Rapporteurs at the 172nd session of the Inter-American Commission of Human Rights (IACHR) highlighted longstanding concerns over the issue and noted the failure of two constitutional referenda signaled a critical need for public education, The Tribune reported.
According to Minister of State for Legal Affairs Elsworth Johnson, the 2016 referendum cost the government over $1.57 million.
The matter was raised at the country’s thematic hearing in Jamaica on the rights of migrants and their children. However, Johnson argued that the largest number of persons affected by gendered provisions of the Constitution are Bahamian men and women and their descendants, not migrants.

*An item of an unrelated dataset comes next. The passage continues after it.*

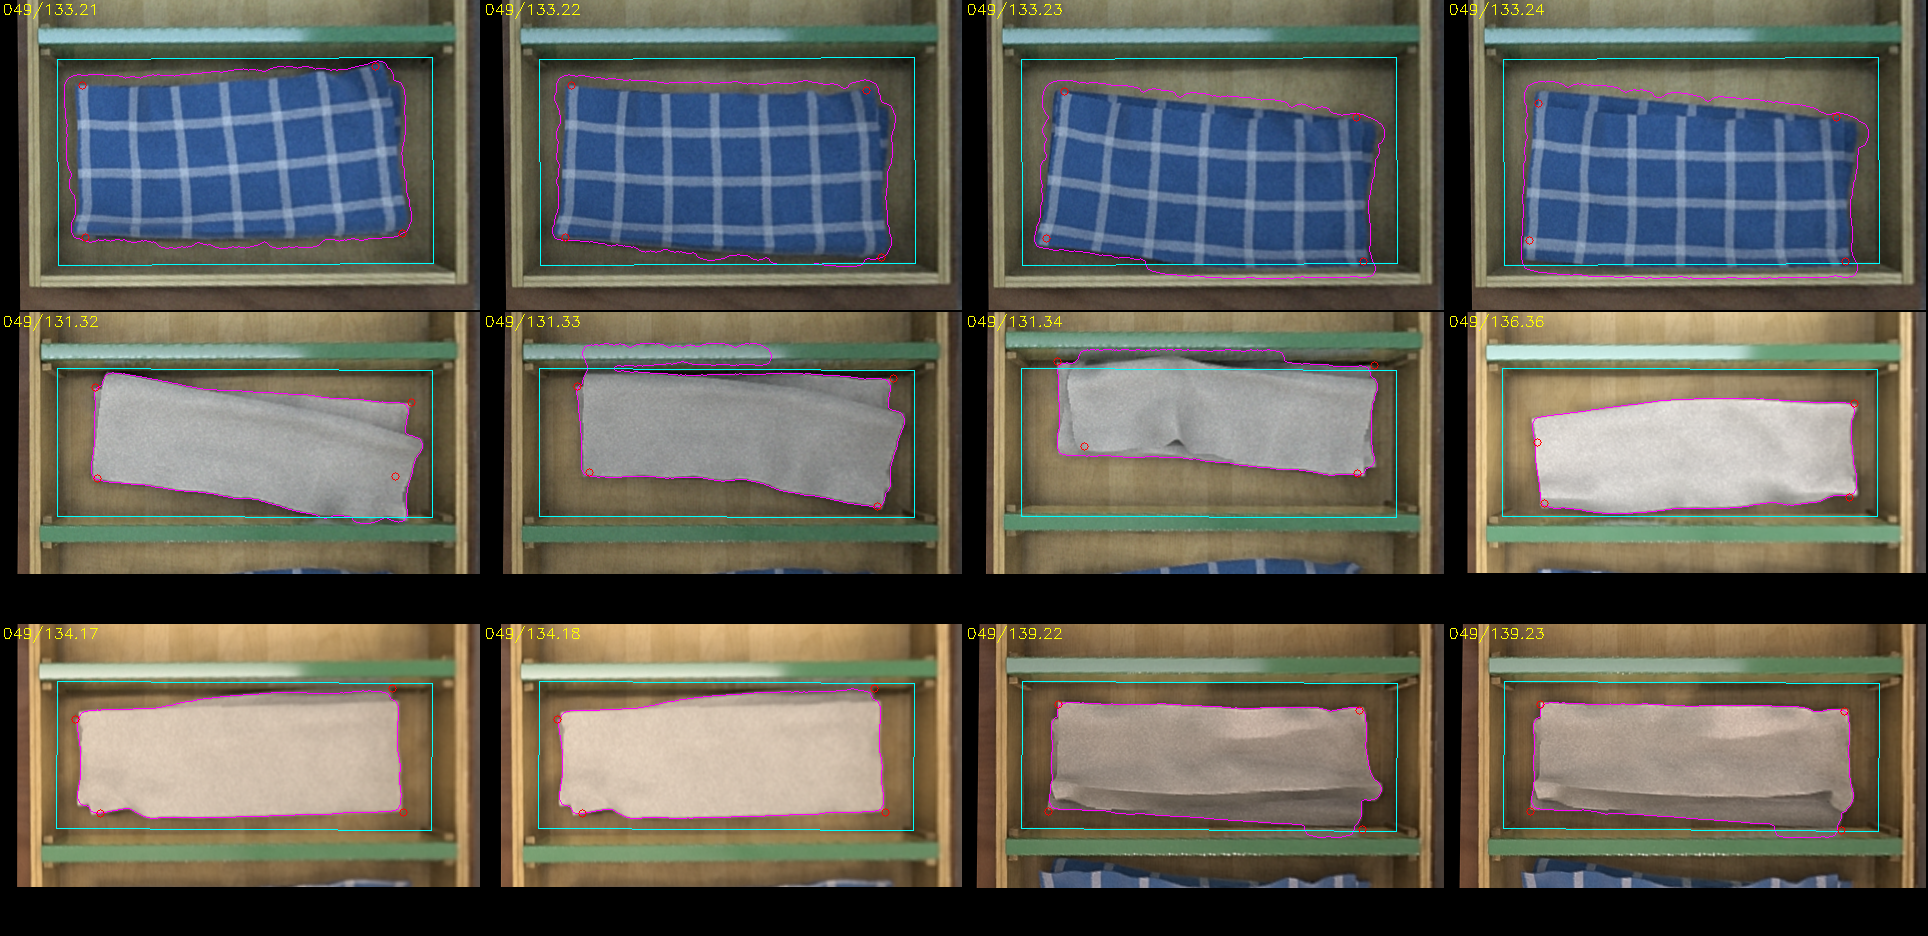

“It is no secret that the Constitution of the Bahamas is not gender-neutral and treat men and women differently in and unequally with respect to their ability to transmit citizenship to their children and spouses,” he said, adding the government had spared no effort in trying to amend constitutional provisions.
Margarette Macaulay, IACHR’s Rapporteur on the Rights of Women, and Persons of African Descent and against Racial Discrimination, stressed the IACHR would prefer to work in partnership with the government instead of taking the matter to court.
Macaulay, a Jamaican jurist and pivotal figure in the the regional women’s movement, served as a judge of the Inter-American Court of Human Rights from 2007 to 2012. During that time, she contributed to the formulation of the Court’s Rules of Procedure.